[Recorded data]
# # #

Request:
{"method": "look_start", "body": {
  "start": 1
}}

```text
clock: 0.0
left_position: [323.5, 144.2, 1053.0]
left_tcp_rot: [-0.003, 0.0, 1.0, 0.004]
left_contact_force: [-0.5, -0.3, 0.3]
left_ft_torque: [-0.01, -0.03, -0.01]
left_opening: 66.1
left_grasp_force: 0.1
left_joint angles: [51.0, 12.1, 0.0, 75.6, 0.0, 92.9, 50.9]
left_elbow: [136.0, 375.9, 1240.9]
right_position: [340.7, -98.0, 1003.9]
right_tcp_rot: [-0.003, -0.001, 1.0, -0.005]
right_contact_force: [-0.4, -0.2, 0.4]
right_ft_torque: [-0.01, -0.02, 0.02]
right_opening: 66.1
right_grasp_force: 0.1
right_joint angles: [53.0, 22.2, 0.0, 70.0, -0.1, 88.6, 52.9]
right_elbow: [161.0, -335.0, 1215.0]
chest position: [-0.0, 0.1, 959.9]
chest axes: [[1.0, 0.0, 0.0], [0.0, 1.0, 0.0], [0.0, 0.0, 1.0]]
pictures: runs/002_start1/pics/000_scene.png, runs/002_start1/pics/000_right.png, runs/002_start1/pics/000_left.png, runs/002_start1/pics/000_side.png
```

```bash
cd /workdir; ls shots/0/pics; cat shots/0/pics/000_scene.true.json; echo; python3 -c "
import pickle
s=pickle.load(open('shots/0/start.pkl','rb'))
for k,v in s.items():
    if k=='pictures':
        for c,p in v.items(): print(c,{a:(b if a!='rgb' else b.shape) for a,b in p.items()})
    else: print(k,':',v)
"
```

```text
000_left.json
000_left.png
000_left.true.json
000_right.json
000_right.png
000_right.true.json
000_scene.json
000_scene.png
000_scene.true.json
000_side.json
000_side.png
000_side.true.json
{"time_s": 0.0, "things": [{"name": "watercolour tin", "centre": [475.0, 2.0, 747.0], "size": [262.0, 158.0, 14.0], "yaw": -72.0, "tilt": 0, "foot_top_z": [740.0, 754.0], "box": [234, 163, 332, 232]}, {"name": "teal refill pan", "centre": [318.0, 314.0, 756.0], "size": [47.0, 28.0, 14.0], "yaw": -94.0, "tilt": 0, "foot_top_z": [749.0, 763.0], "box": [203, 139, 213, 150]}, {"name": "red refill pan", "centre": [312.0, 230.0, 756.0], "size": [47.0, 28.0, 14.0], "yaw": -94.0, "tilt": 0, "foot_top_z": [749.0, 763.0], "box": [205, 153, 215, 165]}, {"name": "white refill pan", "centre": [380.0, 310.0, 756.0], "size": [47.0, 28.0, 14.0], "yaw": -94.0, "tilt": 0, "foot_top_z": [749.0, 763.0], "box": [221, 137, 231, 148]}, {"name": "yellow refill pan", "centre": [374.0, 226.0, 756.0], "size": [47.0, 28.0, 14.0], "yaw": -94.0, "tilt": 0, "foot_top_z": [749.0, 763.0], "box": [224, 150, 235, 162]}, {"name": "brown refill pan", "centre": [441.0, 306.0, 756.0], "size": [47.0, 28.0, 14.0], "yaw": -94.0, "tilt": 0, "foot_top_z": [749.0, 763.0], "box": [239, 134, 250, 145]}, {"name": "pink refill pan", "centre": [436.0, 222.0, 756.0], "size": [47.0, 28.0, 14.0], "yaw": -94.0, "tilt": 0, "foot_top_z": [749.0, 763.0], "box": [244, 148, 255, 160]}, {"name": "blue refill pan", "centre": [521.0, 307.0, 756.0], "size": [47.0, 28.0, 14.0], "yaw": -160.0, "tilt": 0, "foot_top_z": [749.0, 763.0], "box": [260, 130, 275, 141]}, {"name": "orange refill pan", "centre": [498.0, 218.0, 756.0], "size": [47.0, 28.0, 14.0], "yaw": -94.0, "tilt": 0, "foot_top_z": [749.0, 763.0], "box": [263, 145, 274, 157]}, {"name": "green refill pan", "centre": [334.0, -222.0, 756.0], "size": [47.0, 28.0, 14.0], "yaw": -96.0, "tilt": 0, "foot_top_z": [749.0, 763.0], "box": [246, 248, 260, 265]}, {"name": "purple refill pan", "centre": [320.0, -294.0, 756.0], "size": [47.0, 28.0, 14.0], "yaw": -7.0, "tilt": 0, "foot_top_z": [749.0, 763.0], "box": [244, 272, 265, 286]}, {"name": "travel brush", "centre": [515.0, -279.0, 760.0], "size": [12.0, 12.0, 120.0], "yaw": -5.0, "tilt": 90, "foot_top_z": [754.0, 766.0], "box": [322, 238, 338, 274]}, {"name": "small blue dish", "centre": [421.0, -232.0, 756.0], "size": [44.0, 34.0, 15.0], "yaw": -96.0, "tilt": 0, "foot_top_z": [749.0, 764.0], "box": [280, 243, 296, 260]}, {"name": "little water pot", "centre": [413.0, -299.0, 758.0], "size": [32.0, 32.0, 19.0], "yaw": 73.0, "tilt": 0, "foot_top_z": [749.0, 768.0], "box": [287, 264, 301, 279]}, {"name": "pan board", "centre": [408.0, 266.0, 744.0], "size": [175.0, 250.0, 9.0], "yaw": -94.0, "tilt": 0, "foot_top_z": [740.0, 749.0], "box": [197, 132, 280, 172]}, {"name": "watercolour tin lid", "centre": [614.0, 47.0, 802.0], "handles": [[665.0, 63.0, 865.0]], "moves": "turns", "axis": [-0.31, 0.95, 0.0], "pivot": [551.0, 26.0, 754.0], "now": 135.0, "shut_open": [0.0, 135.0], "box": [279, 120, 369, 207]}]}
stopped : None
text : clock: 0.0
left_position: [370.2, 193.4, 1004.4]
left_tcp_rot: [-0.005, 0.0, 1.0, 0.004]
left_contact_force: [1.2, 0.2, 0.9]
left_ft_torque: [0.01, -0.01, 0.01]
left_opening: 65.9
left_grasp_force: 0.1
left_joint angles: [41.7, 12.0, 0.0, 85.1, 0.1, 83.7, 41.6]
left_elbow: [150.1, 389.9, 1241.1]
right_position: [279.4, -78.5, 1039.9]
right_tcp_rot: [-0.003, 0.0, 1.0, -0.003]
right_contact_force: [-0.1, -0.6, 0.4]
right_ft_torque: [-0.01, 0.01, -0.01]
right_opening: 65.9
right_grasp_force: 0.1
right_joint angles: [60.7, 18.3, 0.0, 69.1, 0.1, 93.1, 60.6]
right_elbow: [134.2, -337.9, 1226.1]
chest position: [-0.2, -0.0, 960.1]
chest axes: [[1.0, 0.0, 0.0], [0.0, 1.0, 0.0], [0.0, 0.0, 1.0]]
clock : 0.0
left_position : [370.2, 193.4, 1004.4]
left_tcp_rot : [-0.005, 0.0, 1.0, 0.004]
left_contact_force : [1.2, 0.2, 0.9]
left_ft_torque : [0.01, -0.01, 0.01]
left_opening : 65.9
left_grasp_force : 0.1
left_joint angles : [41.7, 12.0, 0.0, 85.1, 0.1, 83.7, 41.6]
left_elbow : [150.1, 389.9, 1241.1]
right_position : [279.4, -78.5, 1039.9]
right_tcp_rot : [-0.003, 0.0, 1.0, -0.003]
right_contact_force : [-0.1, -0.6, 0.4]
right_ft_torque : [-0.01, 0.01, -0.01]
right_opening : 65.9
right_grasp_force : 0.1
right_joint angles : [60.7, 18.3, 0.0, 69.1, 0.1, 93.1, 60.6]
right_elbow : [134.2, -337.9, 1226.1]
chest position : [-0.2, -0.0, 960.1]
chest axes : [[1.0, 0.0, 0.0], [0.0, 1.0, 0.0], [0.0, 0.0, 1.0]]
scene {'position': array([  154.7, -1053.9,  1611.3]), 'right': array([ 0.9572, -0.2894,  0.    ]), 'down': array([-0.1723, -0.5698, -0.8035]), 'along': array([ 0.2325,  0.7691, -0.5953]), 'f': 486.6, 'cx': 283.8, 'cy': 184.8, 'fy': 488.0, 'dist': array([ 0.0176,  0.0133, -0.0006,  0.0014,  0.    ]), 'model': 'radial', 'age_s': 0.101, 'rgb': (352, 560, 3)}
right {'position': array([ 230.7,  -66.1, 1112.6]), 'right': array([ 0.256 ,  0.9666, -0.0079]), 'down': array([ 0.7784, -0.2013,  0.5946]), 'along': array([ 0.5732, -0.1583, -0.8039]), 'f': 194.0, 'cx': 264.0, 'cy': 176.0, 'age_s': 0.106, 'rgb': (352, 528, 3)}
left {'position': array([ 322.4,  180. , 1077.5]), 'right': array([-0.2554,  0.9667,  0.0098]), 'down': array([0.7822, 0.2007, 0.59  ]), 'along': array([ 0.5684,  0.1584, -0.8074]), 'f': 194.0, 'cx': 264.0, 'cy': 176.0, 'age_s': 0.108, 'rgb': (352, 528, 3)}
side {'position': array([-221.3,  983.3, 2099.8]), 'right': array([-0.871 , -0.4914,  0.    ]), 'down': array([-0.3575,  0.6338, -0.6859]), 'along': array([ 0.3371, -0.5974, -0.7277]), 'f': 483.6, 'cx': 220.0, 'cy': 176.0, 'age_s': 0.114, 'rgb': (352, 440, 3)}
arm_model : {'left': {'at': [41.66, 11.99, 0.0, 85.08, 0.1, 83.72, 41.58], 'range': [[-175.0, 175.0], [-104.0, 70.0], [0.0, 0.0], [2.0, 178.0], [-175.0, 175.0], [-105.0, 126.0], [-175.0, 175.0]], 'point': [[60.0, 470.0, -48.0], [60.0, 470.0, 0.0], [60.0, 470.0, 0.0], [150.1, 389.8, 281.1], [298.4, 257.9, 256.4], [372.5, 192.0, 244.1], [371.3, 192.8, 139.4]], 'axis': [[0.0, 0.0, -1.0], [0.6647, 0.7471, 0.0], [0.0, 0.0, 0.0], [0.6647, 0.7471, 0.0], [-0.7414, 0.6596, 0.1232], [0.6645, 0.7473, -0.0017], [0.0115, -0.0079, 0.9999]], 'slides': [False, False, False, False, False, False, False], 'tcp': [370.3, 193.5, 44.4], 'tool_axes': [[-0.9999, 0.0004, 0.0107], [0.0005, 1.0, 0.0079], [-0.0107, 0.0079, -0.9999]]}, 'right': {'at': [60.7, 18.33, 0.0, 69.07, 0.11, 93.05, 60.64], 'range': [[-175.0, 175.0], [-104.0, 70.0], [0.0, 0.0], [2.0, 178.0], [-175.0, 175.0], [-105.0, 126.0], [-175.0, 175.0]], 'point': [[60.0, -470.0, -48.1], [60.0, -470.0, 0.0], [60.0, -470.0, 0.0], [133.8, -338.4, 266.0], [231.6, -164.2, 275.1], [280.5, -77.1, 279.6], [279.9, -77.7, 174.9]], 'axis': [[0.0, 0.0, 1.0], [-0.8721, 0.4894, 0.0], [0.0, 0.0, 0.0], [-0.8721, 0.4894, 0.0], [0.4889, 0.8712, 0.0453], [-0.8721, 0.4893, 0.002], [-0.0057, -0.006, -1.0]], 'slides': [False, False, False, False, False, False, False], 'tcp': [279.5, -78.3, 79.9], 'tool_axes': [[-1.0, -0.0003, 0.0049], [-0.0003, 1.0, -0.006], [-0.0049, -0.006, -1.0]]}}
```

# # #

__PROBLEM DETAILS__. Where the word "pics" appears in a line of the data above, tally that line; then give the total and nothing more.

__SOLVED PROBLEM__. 2